David: The post launch checklist is designed to help. Review it before you launch.
Onawa: Yeah.
David: Right? And that brings me to the number one thing. When you launch the website, the first thing you check. Number two is analytics. Number one is that God forsaken checkbox in WordPress that says, do not index this site.
Onawa: No, we’ve been having an issue not with that, but with a similar thing where every time we go to launch, for some reason our robots.txt is set to not index.
David: It might be because of the way you’re copying from the dev server to the live server.
Onawa: It might. It didn’t used to be that way, but now it happens every time.
David: And that brings up a good point. Dev servers are indexable by Google.
Onawa: Yeah.
David: Especially on WordPress sites. Because there are things WordPress is doing to tell Google the site’s here. So, you can create a real duplicate content problem where Google goes, there are two copies of this site. So, remember, there’s one way to guarantee Google won’t index your site. It’s called a password. If you password protect your Website, Google cannot enter a password and index it. You can do it on the server side. I’ll do a server-side password and just enter it in and I can monkey all I want on the site, but Google can’t get to it. Then when you go, check the robots.txt, and make sure you uncheck that box. I’ve made so much money from website audits where they forgot to uncheck that box. I have a buddy who launched a website, and it wasn’t until three months later they realized he forgot to uncheck that box.
Onawa: Oh no. I mean it, it’s bad. It’s the first thing I check because it’s happened before to me intentionally in some cases. So, I do want to ask. We have an enthusiastic intern who is adding Site Kit to the dev sites. I was like, we shouldn’t do that.
David: No.
Onawa: If I say David says we shouldn’t do that, that will make it better.

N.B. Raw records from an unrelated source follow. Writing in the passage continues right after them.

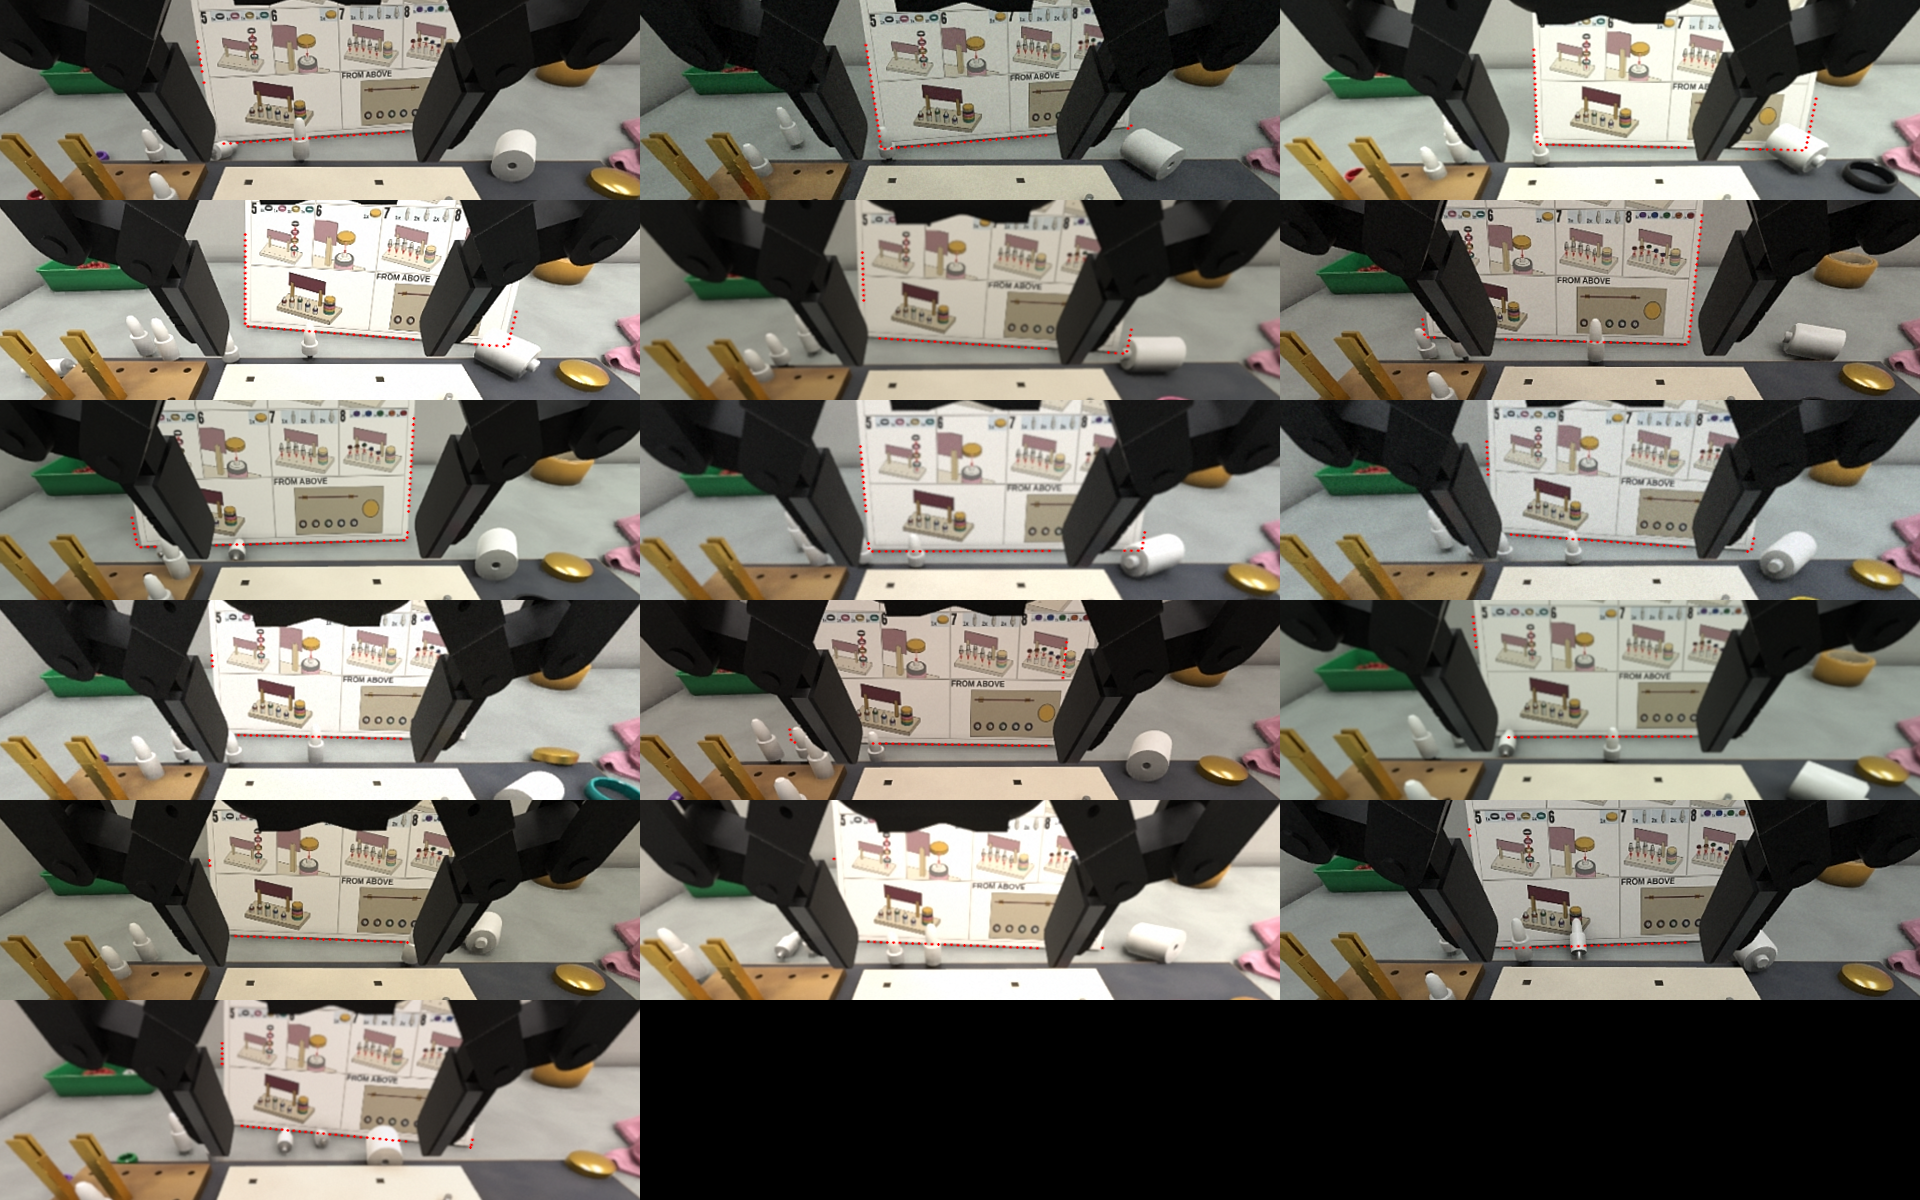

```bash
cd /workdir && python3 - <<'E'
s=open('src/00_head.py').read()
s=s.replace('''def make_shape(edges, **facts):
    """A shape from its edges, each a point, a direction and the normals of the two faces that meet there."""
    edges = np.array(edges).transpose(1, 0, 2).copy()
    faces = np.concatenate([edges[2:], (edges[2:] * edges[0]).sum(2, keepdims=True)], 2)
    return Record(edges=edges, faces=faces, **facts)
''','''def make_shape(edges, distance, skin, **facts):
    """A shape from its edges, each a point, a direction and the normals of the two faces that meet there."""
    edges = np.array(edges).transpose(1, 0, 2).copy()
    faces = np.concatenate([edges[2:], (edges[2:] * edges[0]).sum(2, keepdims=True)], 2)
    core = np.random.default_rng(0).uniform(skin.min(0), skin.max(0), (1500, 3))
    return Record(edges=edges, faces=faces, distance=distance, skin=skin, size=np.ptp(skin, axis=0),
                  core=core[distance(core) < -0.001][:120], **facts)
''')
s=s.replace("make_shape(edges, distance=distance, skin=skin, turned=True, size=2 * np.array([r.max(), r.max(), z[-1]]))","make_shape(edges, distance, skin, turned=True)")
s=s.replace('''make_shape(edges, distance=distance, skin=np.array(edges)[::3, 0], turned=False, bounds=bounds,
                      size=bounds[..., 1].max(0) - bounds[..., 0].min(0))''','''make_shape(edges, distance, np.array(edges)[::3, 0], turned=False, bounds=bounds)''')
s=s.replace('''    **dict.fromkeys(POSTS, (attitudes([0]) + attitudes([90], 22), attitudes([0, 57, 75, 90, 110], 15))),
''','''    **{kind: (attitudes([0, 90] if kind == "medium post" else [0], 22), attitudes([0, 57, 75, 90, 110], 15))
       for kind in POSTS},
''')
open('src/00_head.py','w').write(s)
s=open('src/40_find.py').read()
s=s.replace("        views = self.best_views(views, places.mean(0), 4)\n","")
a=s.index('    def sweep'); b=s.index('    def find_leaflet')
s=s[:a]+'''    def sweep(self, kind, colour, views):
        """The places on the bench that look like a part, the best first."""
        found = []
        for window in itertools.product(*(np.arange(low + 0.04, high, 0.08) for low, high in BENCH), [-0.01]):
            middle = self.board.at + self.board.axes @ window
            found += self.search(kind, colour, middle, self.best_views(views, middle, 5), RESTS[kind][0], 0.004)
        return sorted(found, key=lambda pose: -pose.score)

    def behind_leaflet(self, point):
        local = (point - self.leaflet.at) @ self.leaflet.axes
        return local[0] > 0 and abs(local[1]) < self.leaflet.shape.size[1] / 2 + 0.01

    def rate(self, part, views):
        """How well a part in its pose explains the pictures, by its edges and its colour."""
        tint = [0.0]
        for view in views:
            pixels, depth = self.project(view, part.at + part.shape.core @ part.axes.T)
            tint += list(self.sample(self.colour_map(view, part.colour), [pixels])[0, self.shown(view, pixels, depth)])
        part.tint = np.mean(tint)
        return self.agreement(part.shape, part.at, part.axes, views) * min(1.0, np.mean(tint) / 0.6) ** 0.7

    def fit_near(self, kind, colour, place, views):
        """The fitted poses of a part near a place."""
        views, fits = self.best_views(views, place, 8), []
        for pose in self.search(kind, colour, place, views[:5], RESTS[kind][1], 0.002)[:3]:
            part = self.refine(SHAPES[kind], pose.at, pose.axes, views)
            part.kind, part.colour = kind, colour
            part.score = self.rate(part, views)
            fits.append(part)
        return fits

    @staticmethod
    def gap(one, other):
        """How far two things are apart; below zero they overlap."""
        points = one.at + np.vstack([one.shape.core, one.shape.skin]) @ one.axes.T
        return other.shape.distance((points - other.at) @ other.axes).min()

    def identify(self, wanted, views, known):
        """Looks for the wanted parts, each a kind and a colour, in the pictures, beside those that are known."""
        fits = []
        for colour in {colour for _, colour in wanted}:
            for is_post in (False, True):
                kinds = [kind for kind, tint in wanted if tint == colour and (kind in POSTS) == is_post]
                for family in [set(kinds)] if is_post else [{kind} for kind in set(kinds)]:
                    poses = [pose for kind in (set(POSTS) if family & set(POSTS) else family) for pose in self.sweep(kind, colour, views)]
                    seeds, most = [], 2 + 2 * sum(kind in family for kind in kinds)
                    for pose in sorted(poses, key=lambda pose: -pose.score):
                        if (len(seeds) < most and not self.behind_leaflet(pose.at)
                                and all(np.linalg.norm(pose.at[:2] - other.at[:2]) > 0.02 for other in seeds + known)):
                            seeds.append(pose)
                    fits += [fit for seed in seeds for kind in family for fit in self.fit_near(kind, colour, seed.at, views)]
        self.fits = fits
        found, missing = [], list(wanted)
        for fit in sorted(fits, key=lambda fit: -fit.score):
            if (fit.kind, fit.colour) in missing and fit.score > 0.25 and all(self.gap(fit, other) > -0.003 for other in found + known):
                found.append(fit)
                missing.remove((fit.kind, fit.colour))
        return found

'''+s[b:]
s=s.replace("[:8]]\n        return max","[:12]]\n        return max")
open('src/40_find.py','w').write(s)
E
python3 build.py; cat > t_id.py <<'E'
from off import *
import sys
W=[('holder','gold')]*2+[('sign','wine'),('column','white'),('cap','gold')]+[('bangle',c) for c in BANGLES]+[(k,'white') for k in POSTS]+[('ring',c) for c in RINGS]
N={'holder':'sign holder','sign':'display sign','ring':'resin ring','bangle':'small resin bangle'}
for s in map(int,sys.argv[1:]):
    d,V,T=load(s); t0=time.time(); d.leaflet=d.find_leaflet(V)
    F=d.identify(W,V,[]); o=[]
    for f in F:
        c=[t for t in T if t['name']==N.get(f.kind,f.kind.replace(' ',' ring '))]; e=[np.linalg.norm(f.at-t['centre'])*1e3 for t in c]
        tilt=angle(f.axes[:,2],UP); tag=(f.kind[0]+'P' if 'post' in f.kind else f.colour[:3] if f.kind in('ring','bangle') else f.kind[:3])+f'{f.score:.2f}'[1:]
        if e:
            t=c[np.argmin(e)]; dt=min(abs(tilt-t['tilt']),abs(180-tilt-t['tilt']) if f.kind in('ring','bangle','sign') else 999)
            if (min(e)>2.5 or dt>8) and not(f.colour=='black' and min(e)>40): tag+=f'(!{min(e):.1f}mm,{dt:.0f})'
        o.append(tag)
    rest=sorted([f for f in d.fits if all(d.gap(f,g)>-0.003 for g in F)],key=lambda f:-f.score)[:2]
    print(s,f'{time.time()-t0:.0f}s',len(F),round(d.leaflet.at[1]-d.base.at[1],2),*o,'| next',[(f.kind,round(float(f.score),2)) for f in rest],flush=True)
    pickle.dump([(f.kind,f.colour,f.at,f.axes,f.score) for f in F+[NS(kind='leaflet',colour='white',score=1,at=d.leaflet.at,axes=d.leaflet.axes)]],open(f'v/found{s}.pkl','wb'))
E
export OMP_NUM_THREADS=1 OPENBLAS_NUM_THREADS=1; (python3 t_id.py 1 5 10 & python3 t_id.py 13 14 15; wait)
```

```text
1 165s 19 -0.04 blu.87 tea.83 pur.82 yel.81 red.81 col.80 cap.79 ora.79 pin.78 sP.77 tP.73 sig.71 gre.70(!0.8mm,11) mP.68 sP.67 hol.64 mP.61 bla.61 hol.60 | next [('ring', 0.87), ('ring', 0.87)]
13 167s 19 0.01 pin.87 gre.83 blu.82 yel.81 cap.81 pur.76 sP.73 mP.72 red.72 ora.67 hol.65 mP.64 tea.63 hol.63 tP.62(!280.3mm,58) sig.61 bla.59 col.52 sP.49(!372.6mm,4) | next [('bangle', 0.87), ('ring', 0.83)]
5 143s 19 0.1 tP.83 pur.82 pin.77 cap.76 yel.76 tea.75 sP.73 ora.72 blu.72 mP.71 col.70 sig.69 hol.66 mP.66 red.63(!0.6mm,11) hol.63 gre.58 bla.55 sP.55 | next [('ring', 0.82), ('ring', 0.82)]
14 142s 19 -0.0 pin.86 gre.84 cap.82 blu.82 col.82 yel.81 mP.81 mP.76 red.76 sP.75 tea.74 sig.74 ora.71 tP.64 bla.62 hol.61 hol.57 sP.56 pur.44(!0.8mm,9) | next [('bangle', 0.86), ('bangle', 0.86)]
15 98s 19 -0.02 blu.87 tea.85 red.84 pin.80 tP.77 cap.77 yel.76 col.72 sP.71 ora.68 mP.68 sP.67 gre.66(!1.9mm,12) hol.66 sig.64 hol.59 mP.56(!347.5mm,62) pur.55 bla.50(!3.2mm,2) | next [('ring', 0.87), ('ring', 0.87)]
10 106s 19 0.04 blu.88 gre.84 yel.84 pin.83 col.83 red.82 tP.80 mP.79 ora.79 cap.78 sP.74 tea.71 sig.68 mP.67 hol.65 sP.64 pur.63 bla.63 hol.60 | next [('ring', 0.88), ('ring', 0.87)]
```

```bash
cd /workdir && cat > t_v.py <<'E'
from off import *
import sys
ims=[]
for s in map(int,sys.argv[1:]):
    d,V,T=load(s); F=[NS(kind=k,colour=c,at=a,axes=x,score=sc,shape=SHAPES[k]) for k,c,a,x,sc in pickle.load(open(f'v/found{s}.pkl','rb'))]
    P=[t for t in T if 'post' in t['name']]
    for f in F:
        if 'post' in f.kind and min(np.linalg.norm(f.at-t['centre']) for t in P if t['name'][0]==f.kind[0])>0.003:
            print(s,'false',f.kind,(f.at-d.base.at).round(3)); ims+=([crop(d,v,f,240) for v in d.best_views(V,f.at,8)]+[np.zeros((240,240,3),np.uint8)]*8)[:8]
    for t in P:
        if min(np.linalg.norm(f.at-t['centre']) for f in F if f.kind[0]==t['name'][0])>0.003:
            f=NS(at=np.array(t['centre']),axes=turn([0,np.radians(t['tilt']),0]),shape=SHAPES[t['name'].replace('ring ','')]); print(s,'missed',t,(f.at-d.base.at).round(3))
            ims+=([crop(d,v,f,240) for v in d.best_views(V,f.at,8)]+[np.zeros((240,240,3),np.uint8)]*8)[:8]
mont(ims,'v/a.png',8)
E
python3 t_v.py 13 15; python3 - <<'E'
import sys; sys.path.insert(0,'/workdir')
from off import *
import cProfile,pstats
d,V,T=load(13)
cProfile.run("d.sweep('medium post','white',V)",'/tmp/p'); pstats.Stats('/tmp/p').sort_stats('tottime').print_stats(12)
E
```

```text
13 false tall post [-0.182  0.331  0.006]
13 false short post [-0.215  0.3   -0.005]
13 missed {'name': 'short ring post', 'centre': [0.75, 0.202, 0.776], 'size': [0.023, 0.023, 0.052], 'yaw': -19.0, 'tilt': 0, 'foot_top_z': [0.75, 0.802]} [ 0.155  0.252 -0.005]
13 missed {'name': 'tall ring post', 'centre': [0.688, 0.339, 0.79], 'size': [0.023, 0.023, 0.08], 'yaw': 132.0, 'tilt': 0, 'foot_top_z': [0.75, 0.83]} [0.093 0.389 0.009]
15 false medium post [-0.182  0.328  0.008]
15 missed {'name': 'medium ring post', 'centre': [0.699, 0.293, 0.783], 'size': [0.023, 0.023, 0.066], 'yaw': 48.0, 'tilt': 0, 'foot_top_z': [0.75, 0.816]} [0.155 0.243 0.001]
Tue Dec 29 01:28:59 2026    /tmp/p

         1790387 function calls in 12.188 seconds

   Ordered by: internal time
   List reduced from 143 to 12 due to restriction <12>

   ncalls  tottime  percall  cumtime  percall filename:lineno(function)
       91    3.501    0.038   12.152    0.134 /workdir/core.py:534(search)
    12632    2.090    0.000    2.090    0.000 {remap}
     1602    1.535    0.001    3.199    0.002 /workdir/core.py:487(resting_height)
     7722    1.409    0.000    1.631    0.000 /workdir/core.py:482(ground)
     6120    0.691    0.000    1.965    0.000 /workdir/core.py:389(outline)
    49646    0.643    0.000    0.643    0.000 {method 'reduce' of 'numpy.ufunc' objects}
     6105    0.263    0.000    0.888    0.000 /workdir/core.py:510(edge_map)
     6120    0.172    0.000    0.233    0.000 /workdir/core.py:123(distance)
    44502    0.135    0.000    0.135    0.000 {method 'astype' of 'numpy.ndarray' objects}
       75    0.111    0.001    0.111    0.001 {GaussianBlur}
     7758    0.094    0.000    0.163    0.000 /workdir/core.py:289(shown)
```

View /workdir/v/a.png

David: There you go. Use it. So, I think I told Tricia this, and I’ll tell you, I am moving away from recommending Site Kit.
Onawa: Okay. We didn’t use it. I would just add the code.
David: The best case is you can manually… There is a plugin called the Fluent Snippets plugin.
Onawa: Yeah.
David: That is a plugin that allows you to add code without monkeying with the theme.
Onawa: Our theme has spots for the header and body.
David: Right. But remember, there are two places you have to add Tag Manager.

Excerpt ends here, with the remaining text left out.